Compartmental models are mathematical representations of the body that simplify its complex physiology into one or more interconnected compartments for the purpose of describing drug concentration over time. These models allow pharmacokineticists to estimate important parameters such as clearance, volume of distribution, and half-life from concentration-time data. Despite their simplifying assumptions, compartmental models provide clinically useful predictions and form the foundation of pharmacokinetic analysis.

One-Compartment Model

The one-compartment model assumes that the body behaves as a single, well-mixed compartment. After drug administration, the drug distributes instantaneously throughout the compartment, and elimination occurs at a rate proportional to the drug concentration. This model is most appropriate for drugs that distribute rapidly relative to their elimination rate, so that the distribution phase is too brief to be distinguished from the elimination phase.

For an intravenous bolus dose in a one-compartment model, the plasma concentration declines monoexponentially according to the equation: C equals C0 multiplied by e to the power of negative k times t, where C0 is the initial concentration, k is the elimination rate constant, and t is time.
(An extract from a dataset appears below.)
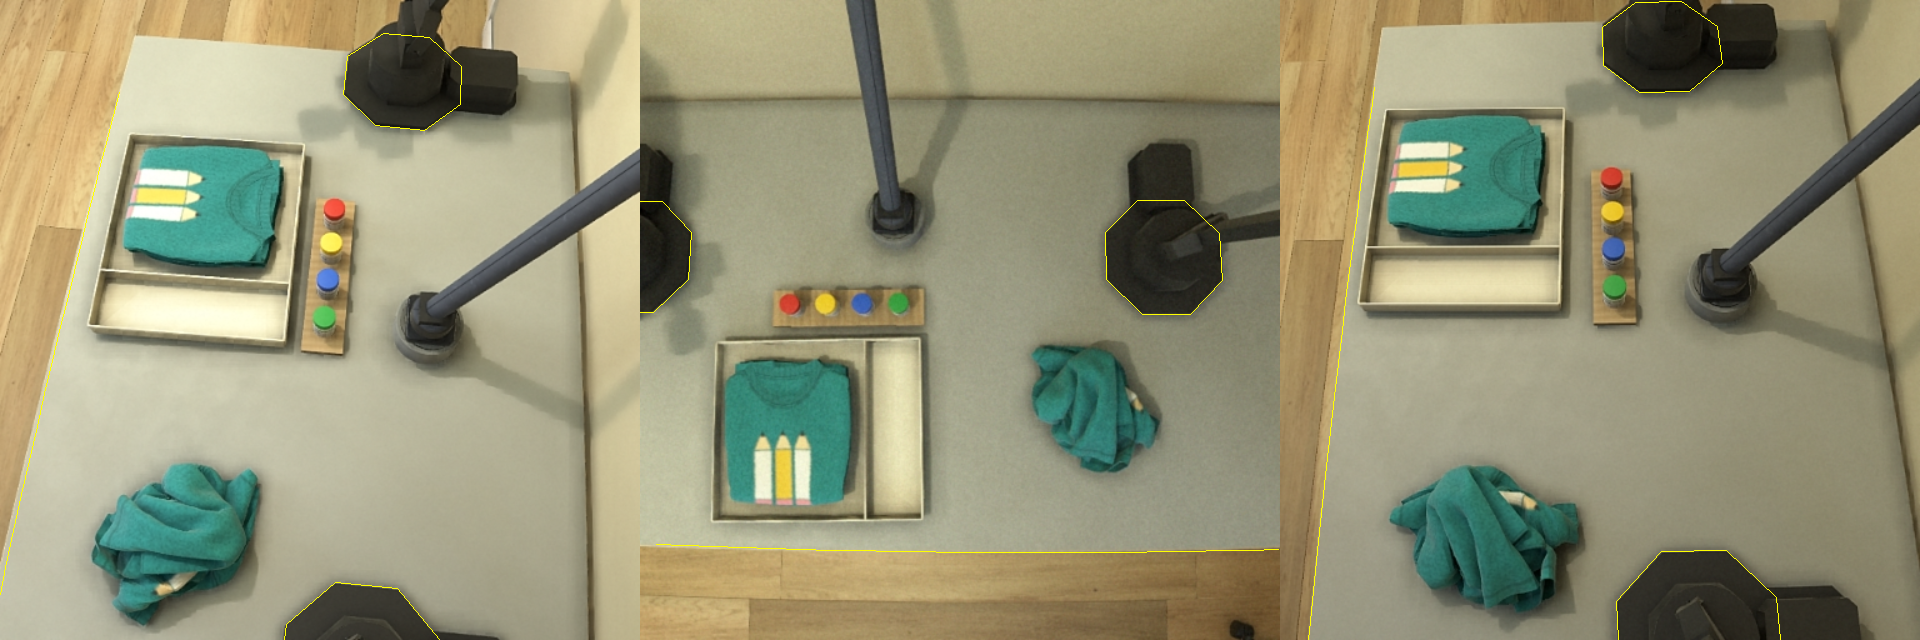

The elimination rate constant relates to half-life as k equals 0.693 divided by t½. The volume of distribution is calculated as dose divided by C0, and clearance equals k multiplied by Vd.

For intravenous infusion, the one-compartment model predicts that concentration rises during the infusion and reaches a steady state when the infusion rate equals the elimination rate. After the infusion stops, concentration declines monoexponentially. For oral administration, the model incorporates an absorption phase with a first-order absorption rate constant, and the concentration-time profile shows a rising phase, a peak, and a declining phase.

Two-Compartment Model

The two-compartment model divides the body into a central compartment, representing plasma and highly perfused organs, and a peripheral compartment, representing less perfused tissues such as muscle, fat, and skin. Drug distributes between the central and peripheral compartments at rates governed by intercompartmental rate constants. This model is necessary for drugs that exhibit a distinct distribution phase before the terminal elimination phase.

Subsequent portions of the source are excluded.